The shape of your tie is everything in British secondary schools.
Because uniform is mandatory, the way you wear your tie tells the rest of the class who you are, outside of wearing the same mandated clobber as everyone else. It can be fat and short (for wannabe rockstars and bullies), peanut-shaped and skinny (for ravers and battery acid-eaters) or normal, like you’re a nerd trying out for an episode of the Junior Apprentice.
It’s not just ties. Bending the rules to express your individuality is a time-honoured form of school-age rebellion and teenagers tweak their uniform from head-to-toe accordingly.
Between the ruffled shirts and dampened jumpers provided by most British schools, black smart shoes become black Air Force Ones; jewellery glistens under home-dye haircuts; and as soon as the bell rings, parka coats and make-up come out, ready for bus stop snogs and curb-side rivalries.
Originally conceived as an exhibition with cult British photographer Gavin Watson (more on that later), the page features loads of teenage rabble-rousers expressing themselves, via the Spice Girls, Palace x Kickers collaborations and lots of buzzed sides. I spoke with Rich, to find out more.
VICE: Hi Rich. Why do you think kids in Britain are so creative with their school uniform?
Rich London: Your outfit speaks to people from a distance. It’s a hidden code. You might not talk to the rival school across the road, but if you’re all wearing Stone Island and got your hoods up and little Nike gloves on, it says: “We’re up for it.” Or if you’re wearing Doc Martens and fishnets with holes in and you’ve got fingernails painted black, that says: “I’m rebellious”. It’s a language that I don’t think has ever really been decoded because the teachers don’t know how to read it.
What are some of your favourite photos on the page?
My favourite ones are clearly rebellious. There’s a few where you can see a little bit of red hair dye in a school photograph – that’s so close to the bone of what’s allowed. I like seeing kids wearing Doc Martens. To a teacher, they’re black smart shoes, but they mean so much – they’ve got so much history and a rebellious heritage. Kids scratch the toes up and change the colour of the laces just to push things further. There are a few of Gavin’s pictures where the ties are so mashed up that it’s like, how can the teacher not know what’s going on? There are pictures of girls with fake eyelashes on and masses of hairspray where their confidence is through the roof. I love seeing the rebellion shine through.
There are some classic school looks, like the fat tie or wearing white instead of black socks. What are some of the most popular tweaks you’ve spotted when working on the project?

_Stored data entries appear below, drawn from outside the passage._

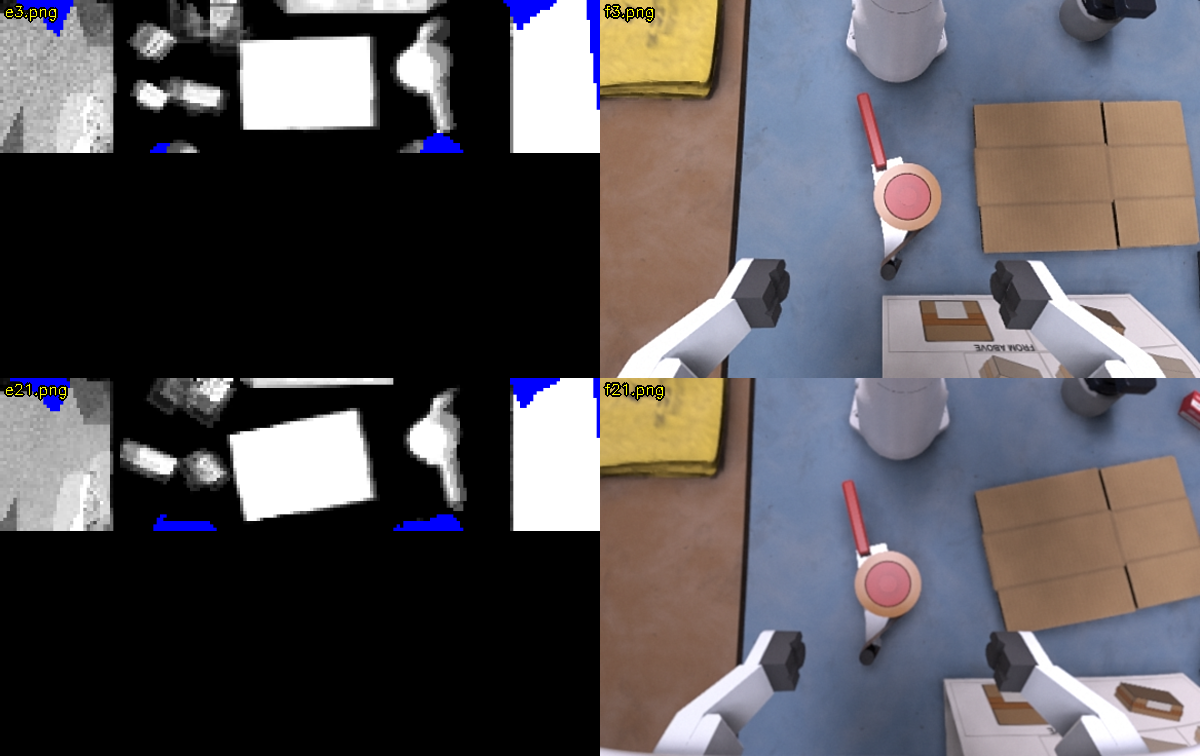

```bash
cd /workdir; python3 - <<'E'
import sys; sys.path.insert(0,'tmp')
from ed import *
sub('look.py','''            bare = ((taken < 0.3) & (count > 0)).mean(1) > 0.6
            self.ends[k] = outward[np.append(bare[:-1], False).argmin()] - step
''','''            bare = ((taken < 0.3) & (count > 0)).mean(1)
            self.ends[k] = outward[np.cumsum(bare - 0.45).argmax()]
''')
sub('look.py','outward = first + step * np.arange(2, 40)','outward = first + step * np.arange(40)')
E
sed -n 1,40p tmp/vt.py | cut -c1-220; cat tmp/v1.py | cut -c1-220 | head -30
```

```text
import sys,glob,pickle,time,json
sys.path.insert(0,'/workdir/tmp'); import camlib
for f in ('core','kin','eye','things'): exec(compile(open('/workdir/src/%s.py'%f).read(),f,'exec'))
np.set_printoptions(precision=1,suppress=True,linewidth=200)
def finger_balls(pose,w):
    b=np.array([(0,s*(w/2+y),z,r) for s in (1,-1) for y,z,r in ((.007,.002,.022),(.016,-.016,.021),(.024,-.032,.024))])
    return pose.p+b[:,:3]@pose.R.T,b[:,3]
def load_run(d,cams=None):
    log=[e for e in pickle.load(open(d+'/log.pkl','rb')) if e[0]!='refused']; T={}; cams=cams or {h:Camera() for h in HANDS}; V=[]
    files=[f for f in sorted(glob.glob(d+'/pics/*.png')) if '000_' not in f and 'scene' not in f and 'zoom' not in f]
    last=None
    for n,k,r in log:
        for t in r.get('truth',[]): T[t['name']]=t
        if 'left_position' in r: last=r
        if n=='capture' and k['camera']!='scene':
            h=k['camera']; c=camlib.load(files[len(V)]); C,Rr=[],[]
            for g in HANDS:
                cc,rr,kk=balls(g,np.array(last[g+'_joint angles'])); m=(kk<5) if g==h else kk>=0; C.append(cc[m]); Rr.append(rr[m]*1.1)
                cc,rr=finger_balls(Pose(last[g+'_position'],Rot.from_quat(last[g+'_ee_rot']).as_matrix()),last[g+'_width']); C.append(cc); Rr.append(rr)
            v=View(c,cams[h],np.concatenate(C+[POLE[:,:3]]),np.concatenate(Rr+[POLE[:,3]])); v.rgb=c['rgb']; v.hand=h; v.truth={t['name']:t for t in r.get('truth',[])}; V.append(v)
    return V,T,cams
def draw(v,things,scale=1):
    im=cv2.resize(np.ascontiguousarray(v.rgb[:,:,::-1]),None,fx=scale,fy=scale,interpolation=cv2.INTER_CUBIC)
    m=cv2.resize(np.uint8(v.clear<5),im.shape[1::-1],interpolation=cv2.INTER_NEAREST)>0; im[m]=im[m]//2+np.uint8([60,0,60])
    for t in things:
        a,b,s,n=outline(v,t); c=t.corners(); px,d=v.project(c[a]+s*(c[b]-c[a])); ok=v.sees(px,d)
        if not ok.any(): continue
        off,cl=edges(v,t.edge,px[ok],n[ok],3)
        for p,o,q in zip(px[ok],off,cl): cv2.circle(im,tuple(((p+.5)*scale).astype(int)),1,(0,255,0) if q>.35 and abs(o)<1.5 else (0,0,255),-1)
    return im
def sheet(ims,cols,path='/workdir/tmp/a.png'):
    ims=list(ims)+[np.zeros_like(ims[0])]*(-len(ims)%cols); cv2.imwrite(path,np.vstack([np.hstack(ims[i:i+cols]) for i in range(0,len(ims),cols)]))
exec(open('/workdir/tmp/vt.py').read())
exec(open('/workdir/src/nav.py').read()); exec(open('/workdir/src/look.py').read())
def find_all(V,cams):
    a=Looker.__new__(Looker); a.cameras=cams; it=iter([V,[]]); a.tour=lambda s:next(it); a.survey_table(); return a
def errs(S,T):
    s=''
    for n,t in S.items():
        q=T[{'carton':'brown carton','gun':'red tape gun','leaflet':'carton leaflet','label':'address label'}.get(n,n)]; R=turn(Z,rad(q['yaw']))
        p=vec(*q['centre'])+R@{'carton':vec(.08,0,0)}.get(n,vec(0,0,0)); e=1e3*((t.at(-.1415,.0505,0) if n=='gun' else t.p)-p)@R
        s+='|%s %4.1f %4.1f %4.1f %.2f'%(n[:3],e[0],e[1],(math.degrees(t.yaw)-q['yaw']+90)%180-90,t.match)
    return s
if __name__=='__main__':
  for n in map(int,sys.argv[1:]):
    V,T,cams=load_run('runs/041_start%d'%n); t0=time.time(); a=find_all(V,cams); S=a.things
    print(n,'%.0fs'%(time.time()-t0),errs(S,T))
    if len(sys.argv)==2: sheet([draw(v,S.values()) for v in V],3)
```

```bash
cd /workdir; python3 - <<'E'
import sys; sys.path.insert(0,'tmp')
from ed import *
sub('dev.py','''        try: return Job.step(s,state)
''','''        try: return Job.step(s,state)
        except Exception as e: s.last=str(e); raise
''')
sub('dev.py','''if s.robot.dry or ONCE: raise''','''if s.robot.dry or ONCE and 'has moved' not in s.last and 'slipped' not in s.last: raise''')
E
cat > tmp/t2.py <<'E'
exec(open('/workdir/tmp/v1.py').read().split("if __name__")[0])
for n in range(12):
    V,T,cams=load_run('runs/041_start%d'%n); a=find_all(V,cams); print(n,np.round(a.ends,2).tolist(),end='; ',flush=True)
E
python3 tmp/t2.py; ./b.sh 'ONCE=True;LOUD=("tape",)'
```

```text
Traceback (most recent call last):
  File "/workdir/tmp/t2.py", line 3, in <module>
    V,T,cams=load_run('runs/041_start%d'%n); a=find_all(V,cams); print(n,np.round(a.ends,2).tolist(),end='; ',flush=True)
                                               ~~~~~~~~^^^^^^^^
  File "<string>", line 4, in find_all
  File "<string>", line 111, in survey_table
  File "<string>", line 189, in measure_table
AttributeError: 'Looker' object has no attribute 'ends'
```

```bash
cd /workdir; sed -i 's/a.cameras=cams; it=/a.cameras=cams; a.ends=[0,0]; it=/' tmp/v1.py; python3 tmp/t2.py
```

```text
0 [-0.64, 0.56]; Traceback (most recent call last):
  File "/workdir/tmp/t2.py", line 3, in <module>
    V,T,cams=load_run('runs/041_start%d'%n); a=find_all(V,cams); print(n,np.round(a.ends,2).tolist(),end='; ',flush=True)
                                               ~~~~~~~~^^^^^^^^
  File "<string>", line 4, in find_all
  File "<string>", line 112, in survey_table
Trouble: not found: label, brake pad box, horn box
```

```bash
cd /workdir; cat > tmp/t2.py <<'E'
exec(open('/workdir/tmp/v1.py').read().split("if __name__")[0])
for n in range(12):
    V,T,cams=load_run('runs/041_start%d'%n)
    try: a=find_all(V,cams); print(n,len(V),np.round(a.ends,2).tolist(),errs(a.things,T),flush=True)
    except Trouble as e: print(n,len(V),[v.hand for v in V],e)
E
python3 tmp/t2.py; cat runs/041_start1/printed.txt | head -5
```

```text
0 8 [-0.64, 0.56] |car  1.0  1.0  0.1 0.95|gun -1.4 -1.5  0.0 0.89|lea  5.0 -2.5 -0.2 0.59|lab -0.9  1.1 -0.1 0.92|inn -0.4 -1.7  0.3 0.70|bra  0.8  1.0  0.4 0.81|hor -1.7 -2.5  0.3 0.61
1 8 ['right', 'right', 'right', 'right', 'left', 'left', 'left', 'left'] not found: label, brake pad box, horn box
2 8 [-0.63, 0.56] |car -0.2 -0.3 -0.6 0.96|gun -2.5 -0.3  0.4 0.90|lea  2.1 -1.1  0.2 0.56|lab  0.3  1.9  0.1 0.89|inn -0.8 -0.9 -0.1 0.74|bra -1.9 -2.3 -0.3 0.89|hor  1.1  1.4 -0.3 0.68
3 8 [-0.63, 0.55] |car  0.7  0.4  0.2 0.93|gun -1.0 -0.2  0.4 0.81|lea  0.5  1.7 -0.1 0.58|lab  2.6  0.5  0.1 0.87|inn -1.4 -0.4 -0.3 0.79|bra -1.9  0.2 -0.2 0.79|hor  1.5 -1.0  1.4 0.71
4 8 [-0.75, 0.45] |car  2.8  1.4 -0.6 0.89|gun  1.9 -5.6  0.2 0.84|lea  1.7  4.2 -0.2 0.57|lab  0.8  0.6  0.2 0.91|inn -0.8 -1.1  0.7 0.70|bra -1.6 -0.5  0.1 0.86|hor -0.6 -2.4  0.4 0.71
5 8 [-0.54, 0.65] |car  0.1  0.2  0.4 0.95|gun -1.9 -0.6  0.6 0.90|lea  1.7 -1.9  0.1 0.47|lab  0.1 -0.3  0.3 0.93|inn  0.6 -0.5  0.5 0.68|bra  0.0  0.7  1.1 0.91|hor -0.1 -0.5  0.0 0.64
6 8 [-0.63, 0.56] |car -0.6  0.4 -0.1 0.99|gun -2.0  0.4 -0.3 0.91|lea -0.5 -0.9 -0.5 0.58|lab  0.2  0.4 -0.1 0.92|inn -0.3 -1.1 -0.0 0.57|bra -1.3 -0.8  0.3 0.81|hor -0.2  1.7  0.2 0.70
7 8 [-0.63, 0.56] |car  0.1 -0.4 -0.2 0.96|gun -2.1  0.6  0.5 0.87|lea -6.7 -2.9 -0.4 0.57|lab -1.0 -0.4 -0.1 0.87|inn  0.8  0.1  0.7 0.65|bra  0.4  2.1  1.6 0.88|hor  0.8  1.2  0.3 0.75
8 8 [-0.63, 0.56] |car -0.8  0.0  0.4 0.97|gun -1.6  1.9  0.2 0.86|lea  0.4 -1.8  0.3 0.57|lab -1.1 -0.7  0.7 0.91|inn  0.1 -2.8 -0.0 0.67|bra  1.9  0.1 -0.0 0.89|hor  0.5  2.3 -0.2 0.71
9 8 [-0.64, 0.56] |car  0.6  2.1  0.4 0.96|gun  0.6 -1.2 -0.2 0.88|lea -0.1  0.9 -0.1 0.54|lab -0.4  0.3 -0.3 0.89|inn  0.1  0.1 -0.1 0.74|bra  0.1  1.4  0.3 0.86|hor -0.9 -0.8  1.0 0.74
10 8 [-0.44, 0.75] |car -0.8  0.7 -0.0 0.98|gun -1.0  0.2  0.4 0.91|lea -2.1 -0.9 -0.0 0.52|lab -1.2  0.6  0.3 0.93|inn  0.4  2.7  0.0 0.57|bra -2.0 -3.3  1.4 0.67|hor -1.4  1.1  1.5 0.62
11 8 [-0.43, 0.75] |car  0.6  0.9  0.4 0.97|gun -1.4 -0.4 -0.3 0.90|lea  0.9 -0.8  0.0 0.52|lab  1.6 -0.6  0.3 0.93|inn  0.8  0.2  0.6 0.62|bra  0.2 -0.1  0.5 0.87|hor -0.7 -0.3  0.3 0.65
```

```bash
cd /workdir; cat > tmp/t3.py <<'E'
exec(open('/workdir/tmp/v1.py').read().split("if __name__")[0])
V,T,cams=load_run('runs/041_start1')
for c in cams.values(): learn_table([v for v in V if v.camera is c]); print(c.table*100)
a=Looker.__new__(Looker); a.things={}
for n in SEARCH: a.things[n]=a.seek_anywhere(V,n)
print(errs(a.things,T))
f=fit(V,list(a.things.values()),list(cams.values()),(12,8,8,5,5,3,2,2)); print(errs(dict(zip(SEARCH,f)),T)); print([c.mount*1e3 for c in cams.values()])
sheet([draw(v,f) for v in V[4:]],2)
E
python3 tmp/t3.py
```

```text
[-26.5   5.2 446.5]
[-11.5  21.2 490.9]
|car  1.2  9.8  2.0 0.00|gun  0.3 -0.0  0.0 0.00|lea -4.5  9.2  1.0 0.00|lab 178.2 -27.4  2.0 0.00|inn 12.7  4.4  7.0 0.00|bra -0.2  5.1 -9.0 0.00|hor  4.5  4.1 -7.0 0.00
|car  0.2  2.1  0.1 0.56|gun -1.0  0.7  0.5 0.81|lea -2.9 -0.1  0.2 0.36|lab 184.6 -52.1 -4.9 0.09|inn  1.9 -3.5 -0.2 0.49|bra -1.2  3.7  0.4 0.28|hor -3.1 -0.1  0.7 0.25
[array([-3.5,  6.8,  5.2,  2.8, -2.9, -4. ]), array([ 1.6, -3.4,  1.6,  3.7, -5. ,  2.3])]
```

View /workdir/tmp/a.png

There are things you have to wear: the shirt, the tie, the trousers, and sometimes a jumper and blazer. Anything outside that is a grey area. There are so many variables. The size and shape of the knot on your tie says a lot. I’ve seen pictures of Noel Gallagher with a massively fat tie back in the day at school. That means “I don’t give a shit.” It’s like: “I’ve come to school not ready, I can’t be bothered to finish my tie.” A skinny tie has been a bit more rebellious on the other side, whether you’re into punk or more electronic, dance stuff. Tucking the tie in is a thing. Socks can be different shades if you can get away with different colours. Jewellery is a big one – lots of girls will sneak piercings in. Guys can sometimes get away with a little stud.
Lots of the tweaks come down to the fundamental idea of rebellion. Is that the case?
Any uniform and set of rules are potentially bendable. In a lot of schools, the uniform is set out to create equality and alleviate bullying. But they’ve left out so many things that have variables like shoes, belts, bags, coats, hats, beanies, scarves and gloves; and also the way the clothes are made to fit. It’s like in prison: You have to wear the uniform but you can get a tattoo anywhere; you can shave your head. If you bend the rules, you’re sending a signal to your peers and creating a hierarchy. It’s creating a uniform within a uniform.
How are you getting hold of all the photos?
It’s been 95 percent research. I’ve worked in fashion for 20 years and always been fascinated with youth culture in its purest form. Some of these pictures have been on mood boards of mine for years.
What are the future plans for the project?
Before lockdown I was asked to do an exhibition at the Saatchi Gallery, but that’s been put on hold. In the meantime, I’m putting a book together of everything. I’m collating all the images and rights and usage for that. We’ll do an exhibition where Gavin will show his work and hopefully get other photographers too.